Why unloved Lotus 76 may be Colin Chapman's most significant car
A wide variety of Lotus cars are often proffered as the ultimate F1 game-changer – but was the Lotus 76 an unusual candidate which trumps them all?
Emerson Fittipaldi was born in São Paulo. So, too, were Rubens Barrichello and Felipe Massa. Ayrton Senna was born in São Paulo.
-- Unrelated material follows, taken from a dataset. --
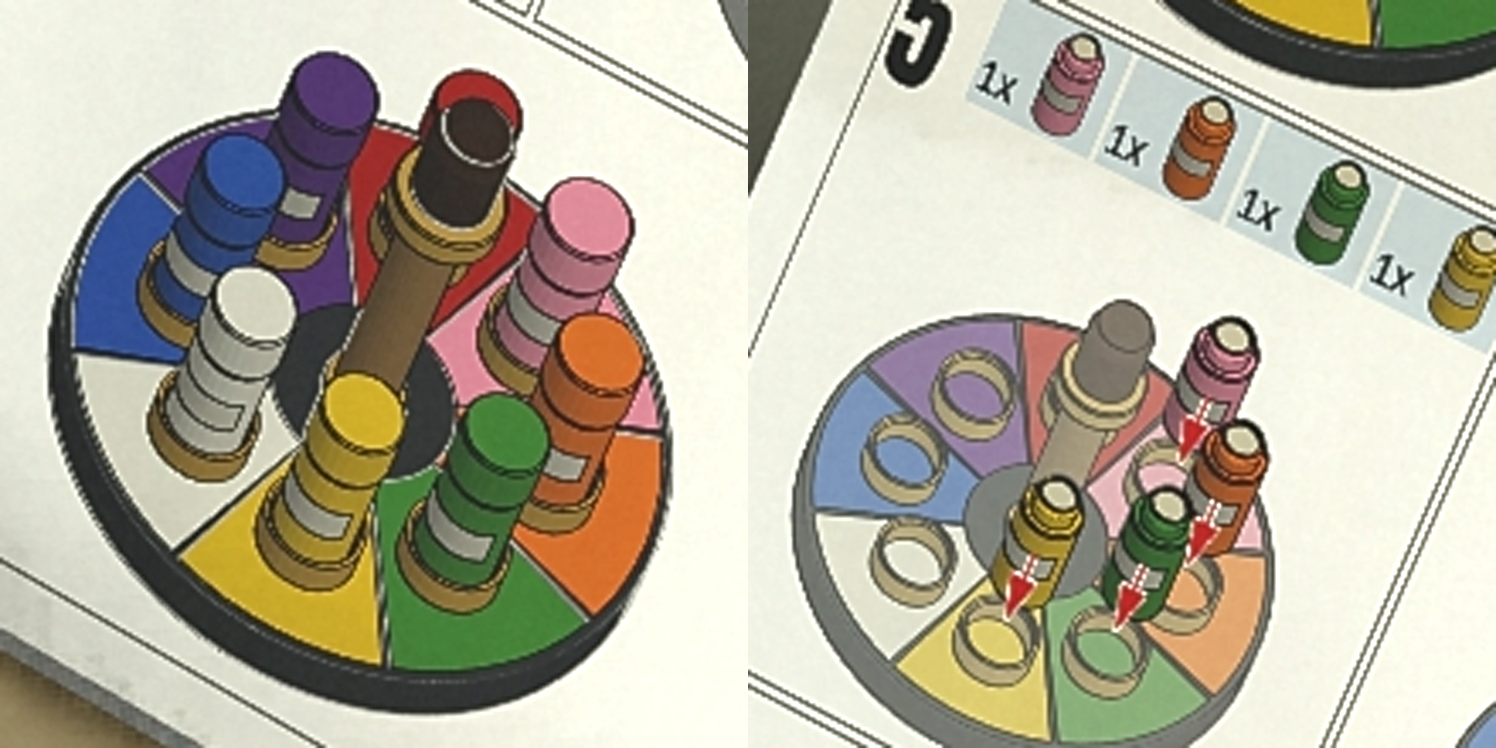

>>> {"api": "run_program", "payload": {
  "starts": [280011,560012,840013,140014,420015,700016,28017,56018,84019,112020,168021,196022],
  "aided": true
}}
Yet Interlagos is named after José Carlos Pace.
The erudite son of a wealthy textile merchant, Pace was born – and died – in São Paulo, and scored his only Grand Prix victory at Interlagos; on a scorching January day in 1975, he finally emerged from the shadow of his friend Emerson and confirmed the potential which, much lauded, had at times worked against him.
It was Fittipaldi who encouraged Pace, two years older, to follow his footsteps to British Formula 3 with the Jim Russell Racing Driver School. ‘Moco’ – meaning, I kid you not, ‘Little Snot’ – arrived on these shores with a powerful reputation based on karting prowess, a hat-trick of national car titles and scores of victories in diverse machinery: GT, Prototype and Formula Vee; from Alpines built under licence and a Porsche-engined VW Karmann Ghia to an Alfa Romeo T33/2.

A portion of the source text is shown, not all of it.